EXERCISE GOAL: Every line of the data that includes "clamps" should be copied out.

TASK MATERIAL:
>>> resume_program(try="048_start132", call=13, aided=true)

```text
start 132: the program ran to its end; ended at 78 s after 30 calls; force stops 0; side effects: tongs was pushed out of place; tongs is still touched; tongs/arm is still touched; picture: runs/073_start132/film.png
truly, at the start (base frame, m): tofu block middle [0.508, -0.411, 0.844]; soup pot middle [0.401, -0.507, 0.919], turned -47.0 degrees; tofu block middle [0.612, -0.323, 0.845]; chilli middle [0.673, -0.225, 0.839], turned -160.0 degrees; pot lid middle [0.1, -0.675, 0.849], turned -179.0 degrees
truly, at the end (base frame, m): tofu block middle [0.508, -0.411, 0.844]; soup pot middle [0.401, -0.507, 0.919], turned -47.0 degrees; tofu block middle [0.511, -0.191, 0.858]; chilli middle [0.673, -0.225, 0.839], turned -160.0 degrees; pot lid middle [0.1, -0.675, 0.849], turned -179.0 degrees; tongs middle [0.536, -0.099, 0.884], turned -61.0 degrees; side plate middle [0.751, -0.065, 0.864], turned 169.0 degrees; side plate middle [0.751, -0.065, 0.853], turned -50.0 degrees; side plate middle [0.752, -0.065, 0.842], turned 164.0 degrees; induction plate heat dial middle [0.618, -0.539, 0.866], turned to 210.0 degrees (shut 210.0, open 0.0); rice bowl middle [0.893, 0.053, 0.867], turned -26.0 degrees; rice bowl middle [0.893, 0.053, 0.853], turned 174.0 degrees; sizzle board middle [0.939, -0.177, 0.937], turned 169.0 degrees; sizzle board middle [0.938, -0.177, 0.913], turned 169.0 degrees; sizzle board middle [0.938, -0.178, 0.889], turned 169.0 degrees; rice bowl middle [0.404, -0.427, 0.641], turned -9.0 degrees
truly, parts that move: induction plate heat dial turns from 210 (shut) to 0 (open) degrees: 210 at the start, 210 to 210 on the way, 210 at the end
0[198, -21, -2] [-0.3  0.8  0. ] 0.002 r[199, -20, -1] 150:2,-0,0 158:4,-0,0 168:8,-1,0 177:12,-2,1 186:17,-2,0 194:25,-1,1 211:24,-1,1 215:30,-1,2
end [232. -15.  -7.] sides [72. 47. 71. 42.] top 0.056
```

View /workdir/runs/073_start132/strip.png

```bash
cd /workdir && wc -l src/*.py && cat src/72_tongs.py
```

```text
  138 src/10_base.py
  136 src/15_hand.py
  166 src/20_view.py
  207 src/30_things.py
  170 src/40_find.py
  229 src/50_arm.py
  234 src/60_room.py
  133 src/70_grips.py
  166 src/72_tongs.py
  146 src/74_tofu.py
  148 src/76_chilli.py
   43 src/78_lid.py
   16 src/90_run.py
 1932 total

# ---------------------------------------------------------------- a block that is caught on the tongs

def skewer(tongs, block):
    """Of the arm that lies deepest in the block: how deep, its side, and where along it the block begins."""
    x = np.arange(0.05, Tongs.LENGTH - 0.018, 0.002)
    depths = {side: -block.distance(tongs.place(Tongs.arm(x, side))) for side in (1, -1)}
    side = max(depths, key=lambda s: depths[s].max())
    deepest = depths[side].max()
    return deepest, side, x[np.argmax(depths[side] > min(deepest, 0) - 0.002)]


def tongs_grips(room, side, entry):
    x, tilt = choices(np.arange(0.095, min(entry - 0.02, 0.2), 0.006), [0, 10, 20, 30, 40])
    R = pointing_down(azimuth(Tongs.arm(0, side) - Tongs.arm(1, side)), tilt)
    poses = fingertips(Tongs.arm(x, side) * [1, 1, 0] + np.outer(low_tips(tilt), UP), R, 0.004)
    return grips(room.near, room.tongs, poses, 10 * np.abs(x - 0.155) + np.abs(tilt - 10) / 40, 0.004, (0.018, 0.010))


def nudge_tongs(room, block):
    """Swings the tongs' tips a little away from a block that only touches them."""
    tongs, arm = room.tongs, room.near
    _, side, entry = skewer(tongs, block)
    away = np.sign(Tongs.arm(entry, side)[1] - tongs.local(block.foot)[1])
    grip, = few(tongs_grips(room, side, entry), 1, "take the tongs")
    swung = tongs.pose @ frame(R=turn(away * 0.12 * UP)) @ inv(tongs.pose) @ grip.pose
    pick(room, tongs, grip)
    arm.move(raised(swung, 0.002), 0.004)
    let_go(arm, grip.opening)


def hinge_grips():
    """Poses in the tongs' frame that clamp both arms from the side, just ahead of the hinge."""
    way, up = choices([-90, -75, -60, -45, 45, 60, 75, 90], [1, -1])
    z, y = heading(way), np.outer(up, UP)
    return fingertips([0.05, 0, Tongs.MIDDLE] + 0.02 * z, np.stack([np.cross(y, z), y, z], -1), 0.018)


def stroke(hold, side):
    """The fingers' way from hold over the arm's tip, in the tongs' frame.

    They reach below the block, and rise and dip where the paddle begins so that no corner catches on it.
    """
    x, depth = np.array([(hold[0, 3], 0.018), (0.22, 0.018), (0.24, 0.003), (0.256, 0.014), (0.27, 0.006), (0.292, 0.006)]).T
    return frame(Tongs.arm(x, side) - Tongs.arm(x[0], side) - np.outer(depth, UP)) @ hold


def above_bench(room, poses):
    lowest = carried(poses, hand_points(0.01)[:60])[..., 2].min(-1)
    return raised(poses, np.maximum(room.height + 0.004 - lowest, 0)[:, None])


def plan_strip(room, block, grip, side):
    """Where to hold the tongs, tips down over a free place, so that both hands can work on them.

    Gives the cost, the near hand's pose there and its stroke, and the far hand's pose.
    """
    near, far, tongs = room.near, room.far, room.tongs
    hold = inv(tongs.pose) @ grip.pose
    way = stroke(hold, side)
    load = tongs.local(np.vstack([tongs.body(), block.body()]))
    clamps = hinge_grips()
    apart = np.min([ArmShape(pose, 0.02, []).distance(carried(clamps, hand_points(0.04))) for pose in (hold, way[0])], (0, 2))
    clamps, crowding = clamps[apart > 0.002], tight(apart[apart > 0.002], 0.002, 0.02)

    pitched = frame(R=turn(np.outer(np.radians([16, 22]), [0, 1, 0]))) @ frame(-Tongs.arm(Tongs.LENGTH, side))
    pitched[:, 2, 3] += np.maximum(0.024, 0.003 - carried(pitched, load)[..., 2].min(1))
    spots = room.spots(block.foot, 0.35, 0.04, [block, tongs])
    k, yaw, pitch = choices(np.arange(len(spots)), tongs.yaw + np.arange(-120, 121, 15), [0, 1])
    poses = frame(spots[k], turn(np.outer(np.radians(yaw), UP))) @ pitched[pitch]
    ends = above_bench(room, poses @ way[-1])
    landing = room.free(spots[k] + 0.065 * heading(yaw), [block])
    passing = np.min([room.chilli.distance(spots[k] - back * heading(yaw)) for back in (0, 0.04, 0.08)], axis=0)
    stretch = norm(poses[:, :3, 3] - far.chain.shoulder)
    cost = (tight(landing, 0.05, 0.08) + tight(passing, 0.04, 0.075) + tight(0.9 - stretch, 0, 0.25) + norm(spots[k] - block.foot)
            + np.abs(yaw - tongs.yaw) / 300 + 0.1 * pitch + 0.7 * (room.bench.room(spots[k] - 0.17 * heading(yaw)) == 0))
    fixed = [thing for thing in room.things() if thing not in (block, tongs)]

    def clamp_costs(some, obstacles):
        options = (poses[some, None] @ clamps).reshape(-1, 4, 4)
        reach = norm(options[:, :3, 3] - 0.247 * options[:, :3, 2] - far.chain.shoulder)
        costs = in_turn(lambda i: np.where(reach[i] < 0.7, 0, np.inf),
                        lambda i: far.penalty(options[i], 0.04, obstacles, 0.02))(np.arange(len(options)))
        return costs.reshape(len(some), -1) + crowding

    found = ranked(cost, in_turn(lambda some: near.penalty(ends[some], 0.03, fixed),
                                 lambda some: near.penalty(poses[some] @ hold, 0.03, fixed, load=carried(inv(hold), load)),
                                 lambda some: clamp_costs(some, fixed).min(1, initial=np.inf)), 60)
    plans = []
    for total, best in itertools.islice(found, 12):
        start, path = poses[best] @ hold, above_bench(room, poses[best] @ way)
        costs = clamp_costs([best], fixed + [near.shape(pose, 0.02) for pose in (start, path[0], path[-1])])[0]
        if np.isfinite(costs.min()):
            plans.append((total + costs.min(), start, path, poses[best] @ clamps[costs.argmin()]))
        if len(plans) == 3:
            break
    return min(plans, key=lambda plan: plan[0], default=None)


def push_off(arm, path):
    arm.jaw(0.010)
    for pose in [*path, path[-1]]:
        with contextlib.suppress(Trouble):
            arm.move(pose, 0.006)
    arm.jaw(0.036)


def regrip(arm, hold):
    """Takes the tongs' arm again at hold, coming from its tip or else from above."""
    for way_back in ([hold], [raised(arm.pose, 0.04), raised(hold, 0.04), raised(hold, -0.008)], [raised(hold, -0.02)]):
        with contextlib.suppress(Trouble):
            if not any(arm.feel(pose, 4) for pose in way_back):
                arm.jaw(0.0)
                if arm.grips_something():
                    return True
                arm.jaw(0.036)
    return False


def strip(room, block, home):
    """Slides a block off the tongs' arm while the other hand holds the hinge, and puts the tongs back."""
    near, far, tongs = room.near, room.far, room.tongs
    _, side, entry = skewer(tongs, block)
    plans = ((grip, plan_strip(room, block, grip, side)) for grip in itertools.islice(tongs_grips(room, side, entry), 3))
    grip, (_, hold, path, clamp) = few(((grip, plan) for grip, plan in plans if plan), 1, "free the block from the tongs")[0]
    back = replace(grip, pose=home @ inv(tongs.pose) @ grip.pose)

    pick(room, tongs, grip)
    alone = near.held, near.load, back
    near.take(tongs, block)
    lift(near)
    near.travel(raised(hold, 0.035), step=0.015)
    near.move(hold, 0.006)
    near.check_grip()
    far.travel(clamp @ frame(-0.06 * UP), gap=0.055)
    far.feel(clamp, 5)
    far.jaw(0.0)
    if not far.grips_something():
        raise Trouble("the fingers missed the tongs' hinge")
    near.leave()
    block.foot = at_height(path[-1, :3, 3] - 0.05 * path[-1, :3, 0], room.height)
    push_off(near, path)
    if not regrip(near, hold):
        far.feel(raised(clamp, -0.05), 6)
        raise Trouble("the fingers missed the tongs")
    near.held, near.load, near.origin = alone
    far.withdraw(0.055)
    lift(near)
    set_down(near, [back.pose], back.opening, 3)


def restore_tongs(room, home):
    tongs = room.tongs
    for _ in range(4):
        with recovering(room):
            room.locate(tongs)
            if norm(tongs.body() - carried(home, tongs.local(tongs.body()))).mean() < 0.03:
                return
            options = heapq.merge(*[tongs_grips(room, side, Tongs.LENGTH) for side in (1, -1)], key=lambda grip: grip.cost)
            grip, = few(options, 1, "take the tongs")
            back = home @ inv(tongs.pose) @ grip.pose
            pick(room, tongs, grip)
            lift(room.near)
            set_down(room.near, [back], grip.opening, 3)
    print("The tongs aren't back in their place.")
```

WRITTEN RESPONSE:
    clamps = hinge_grips()
    apart = np.min([ArmShape(pose, 0.02, []).distance(carried(clamps, hand_points(0.04))) for pose in (hold, way[0])], (0, 2))
    clamps, crowding = clamps[apart > 0.002], tight(apart[apart > 0.002], 0.002, 0.02)
        options = (poses[some, None] @ clamps).reshape(-1, 4, 4)
            plans.append((total + costs.min(), start, path, poses[best] @ clamps[costs.argmin()]))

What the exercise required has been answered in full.